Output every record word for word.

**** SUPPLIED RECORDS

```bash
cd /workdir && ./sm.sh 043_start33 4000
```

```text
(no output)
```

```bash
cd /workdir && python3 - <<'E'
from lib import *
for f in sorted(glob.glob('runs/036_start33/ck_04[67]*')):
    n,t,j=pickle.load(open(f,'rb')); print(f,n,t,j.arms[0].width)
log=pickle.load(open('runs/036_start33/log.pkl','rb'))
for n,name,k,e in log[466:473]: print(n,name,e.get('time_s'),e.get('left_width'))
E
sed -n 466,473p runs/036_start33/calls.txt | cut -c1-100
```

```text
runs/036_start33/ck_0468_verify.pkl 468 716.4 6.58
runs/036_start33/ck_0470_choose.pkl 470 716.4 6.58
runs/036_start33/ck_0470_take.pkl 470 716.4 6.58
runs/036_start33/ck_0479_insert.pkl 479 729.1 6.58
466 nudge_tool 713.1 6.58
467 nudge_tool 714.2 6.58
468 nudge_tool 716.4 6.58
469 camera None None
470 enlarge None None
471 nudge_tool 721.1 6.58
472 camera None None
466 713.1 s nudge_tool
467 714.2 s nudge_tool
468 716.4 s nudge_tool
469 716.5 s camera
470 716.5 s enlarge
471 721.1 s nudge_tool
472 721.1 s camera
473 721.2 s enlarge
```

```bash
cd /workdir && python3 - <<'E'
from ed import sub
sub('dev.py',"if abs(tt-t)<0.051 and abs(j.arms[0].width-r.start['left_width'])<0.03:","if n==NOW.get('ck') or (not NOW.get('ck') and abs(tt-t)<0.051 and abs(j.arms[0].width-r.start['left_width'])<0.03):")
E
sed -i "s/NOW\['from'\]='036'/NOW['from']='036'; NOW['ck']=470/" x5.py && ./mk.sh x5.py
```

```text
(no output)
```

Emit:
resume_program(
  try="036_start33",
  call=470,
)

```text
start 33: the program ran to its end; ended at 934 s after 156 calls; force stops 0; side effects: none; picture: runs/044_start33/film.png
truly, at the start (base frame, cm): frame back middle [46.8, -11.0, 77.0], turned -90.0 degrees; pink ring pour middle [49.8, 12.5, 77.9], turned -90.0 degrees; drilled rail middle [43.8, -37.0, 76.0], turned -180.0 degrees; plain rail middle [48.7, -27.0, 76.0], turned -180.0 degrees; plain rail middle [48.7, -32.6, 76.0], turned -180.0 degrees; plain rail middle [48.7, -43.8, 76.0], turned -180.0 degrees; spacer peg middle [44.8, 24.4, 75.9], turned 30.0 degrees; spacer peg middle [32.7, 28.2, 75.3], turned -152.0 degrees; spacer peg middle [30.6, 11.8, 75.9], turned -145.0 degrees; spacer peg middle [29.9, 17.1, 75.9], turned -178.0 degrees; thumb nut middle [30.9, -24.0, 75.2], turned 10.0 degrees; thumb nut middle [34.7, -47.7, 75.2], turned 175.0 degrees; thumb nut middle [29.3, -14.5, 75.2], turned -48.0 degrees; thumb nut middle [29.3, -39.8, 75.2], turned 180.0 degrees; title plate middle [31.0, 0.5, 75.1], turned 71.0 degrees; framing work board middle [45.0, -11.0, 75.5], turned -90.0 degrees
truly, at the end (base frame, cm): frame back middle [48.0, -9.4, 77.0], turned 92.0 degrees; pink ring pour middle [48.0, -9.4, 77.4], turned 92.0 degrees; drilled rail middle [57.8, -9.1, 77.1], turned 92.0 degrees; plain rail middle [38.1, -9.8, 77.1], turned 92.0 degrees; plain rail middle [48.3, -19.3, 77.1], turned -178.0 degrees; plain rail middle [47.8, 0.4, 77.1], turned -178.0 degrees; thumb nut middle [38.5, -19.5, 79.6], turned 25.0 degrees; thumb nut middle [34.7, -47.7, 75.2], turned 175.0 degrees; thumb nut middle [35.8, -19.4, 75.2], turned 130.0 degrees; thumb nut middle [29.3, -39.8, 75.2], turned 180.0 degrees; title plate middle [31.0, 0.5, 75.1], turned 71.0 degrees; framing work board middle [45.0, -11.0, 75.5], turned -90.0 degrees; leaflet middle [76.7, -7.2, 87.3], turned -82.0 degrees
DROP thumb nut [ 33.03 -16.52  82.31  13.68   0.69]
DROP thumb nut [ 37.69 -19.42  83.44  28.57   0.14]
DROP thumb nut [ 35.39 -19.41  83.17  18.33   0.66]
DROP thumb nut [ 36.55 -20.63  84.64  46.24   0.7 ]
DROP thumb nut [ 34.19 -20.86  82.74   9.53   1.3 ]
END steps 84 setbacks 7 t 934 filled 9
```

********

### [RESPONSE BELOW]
```bash
cd /workdir && ./sm.sh 043_start33 4000
```

```text
(no output)
```

```bash
cd /workdir && python3 - <<'E'
from lib import *
for f in sorted(glob.glob('runs/036_start33/ck_04[67]*')):
    n,t,j=pickle.load(open(f,'rb')); print(f,n,t,j.arms[0].width)
log=pickle.load(open('runs/036_start33/log.pkl','rb'))
for n,name,k,e in log[466:473]: print(n,name,e.get('time_s'),e.get('left_width'))
E
sed -n 466,473p runs/036_start33/calls.txt | cut -c1-100
```

```text
runs/036_start33/ck_0468_verify.pkl 468 716.4 6.58
runs/036_start33/ck_0470_choose.pkl 470 716.4 6.58
runs/036_start33/ck_0470_take.pkl 470 716.4 6.58
runs/036_start33/ck_0479_insert.pkl 479 729.1 6.58
466 nudge_tool 713.1 6.58
467 nudge_tool 714.2 6.58
468 nudge_tool 716.4 6.58
469 camera None None
470 enlarge None None
471 nudge_tool 721.1 6.58
472 camera None None
466 713.1 s nudge_tool
467 714.2 s nudge_tool
468 716.4 s nudge_tool
469 716.5 s camera
470 716.5 s enlarge
471 721.1 s nudge_tool
472 721.1 s camera
473 721.2 s enlarge
```

```bash
cd /workdir && python3 - <<'E'
from ed import sub
sub('dev.py',"if abs(tt-t)<0.051 and abs(j.arms[0].width-r.start['left_width'])<0.03:","if n==NOW.get('ck') or (not NOW.get('ck') and abs(tt-t)<0.051 and abs(j.arms[0].width-r.start['left_width'])<0.03):")
E
sed -i "s/NOW\['from'\]='036'/NOW['from']='036'; NOW['ck']=470/" x5.py && ./mk.sh x5.py
```

```text
(no output)
```

Emit:
resume_program(
  try="036_start33",
  call=470,
)

```text
start 33: the program ran to its end; ended at 934 s after 156 calls; force stops 0; side effects: none; picture: runs/044_start33/film.png
truly, at the start (base frame, cm): frame back middle [46.8, -11.0, 77.0], turned -90.0 degrees; pink ring pour middle [49.8, 12.5, 77.9], turned -90.0 degrees; drilled rail middle [43.8, -37.0, 76.0], turned -180.0 degrees; plain rail middle [48.7, -27.0, 76.0], turned -180.0 degrees; plain rail middle [48.7, -32.6, 76.0], turned -180.0 degrees; plain rail middle [48.7, -43.8, 76.0], turned -180.0 degrees; spacer peg middle [44.8, 24.4, 75.9], turned 30.0 degrees; spacer peg middle [32.7, 28.2, 75.3], turned -152.0 degrees; spacer peg middle [30.6, 11.8, 75.9], turned -145.0 degrees; spacer peg middle [29.9, 17.1, 75.9], turned -178.0 degrees; thumb nut middle [30.9, -24.0, 75.2], turned 10.0 degrees; thumb nut middle [34.7, -47.7, 75.2], turned 175.0 degrees; thumb nut middle [29.3, -14.5, 75.2], turned -48.0 degrees; thumb nut middle [29.3, -39.8, 75.2], turned 180.0 degrees; title plate middle [31.0, 0.5, 75.1], turned 71.0 degrees; framing work board middle [45.0, -11.0, 75.5], turned -90.0 degrees
truly, at the end (base frame, cm): frame back middle [48.0, -9.4, 77.0], turned 92.0 degrees; pink ring pour middle [48.0, -9.4, 77.4], turned 92.0 degrees; drilled rail middle [57.8, -9.1, 77.1], turned 92.0 degrees; plain rail middle [38.1, -9.8, 77.1], turned 92.0 degrees; plain rail middle [48.3, -19.3, 77.1], turned -178.0 degrees; plain rail middle [47.8, 0.4, 77.1], turned -178.0 degrees; thumb nut middle [38.5, -19.5, 79.6], turned 25.0 degrees; thumb nut middle [34.7, -47.7, 75.2], turned 175.0 degrees; thumb nut middle [35.8, -19.4, 75.2], turned 130.0 degrees; thumb nut middle [29.3, -39.8, 75.2], turned 180.0 degrees; title plate middle [31.0, 0.5, 75.1], turned 71.0 degrees; framing work board middle [45.0, -11.0, 75.5], turned -90.0 degrees; leaflet middle [76.7, -7.2, 87.3], turned -82.0 degrees
DROP thumb nut [ 33.03 -16.52  82.31  13.68   0.69]
DROP thumb nut [ 37.69 -19.42  83.44  28.57   0.14]
DROP thumb nut [ 35.39 -19.41  83.17  18.33   0.66]
DROP thumb nut [ 36.55 -20.63  84.64  46.24   0.7 ]
DROP thumb nut [ 34.19 -20.86  82.74   9.53   1.3 ]
END steps 84 setbacks 7 t 934 filled 9
```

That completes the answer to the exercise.